TORONTO, Aug. 30, 2019 (GLOBE NEWSWIRE) -- Canadian Apartment Properties Real Estate Investment Trust (“CAPREIT”) (CAR-UN.TO) announced today that it has completed the acquisition of a portfolio of two apartment complexes in London, Ontario and one apartment complex in Sarnia, Ontario totaling 553 residential suites. Occupancy for the total portfolio currently stands at 98.7%. CAPREIT paid $68.8 million for the portfolio, funded by its Acquisition and Operating credit facility, which will subsequently be partially repaid by new CMHC-insured mortgages.
The London properties consist of a mix of townhomes, low rise, high-rise and walk-up apartment buildings containing well-appointed bachelor, one, two and three-bedroom suites. Both properties are well located close to schools, shopping, banks and transit. Amenities include on-site laundry, parking and a seasonal swimming pool at each property. The Sarnia property is a multi-building complex made up of three and six-storey apartments close to downtown and the Bluewater Bridge providing access to Detroit, Michigan. Nearby services include shopping, schools, parks and other conveniences. The buildings feature storage space for each suite, laundry facilities and outdoor parking. The new properties will be managed by CAPREIT’s existing regional office, driving further economies of scale and cost efficiencies.

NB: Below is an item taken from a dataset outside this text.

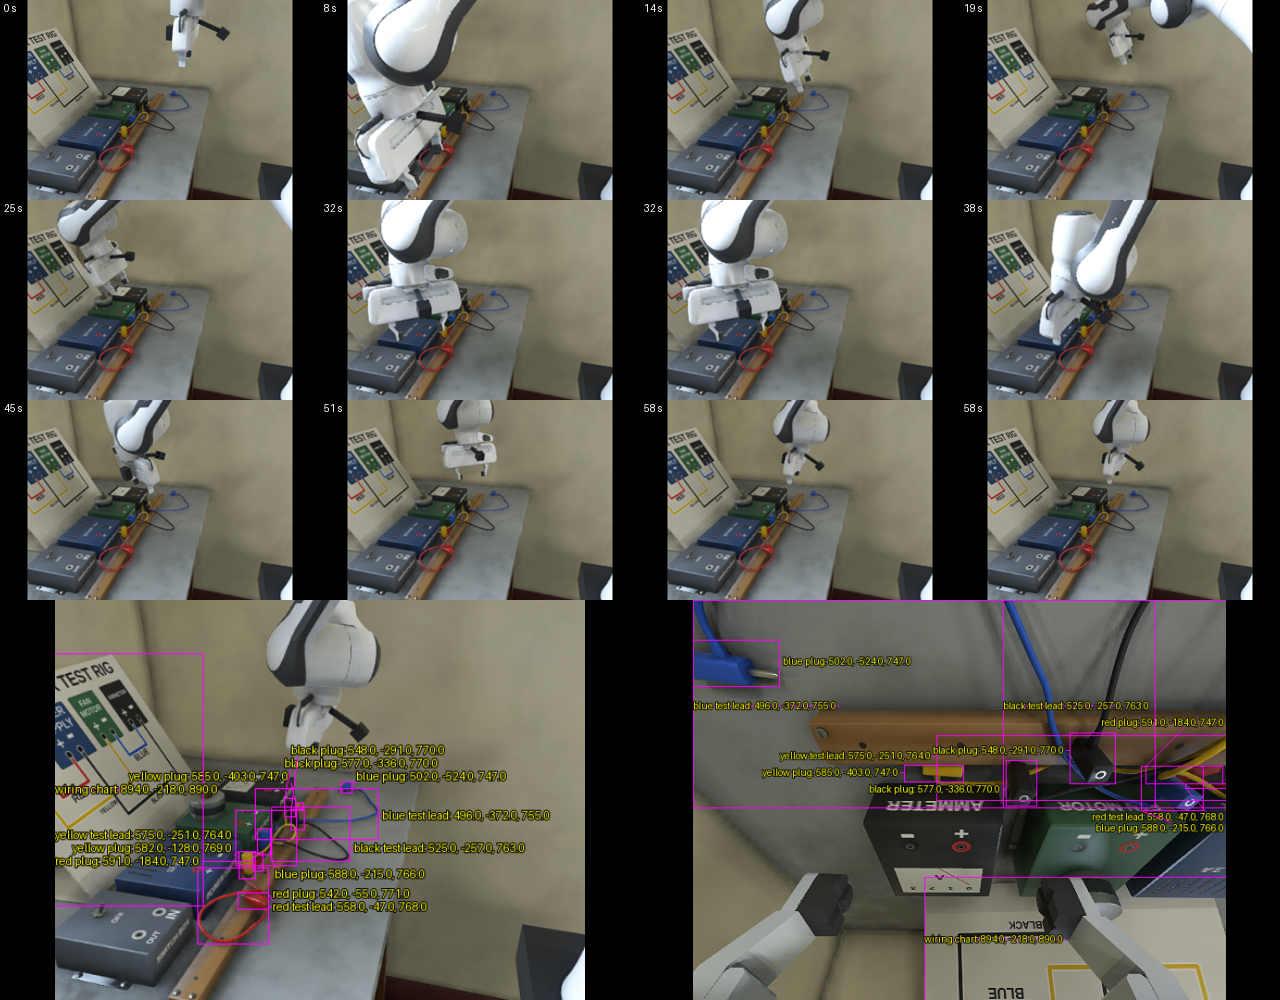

CAPREIT also announced today the acquisition of a brand new four-storey apartment building in Charlottetown, Prince Edward Island containing 42 luxury suites. Occupancy for the property currently stands at 100%. CAPREIT paid $7.2 million for the property funded by its Acquisition and Operating credit facility. The property is situated near the North River and close to downtown and the Trans-Canada highway. Each suite is professionally designed with high ceilings, laminated floors, quartz counter tops, and equipped with washer/dryers and stainless-steel appliances.
“We are pleased to be expanding our presence in Western Ontario, a highly stable market with continuing strong demand for quality rental accommodation. We are also confident we can add significant value to these assets through our proven property management and capital investment programs,” commented Mark Kenney, President and CEO. “The Charlottetown purchase is another example of how we are modernizing our overall portfolio with the acquisition of new and recently built properties that meet the demands of today’s resident while reducing our future overall capital expenditures.”
As one of Canada’s largest residential landlords, CAPREIT is a growth-oriented investment trust managing 62,645 suites and sites across Canada, the Netherlands and Ireland. It owns 59,023 residential units, comprising of 47,346 residential suites and 72 manufactured home communities comprising 11,677 land leases sites located in and near major urban centres across Canada and The Netherlands. For more information about CAPREIT, its business and its investment highlights, please refer to our website at www.caprent.com or www.capreit.net and our public disclosure which can be found under our profile at www.sedar.com.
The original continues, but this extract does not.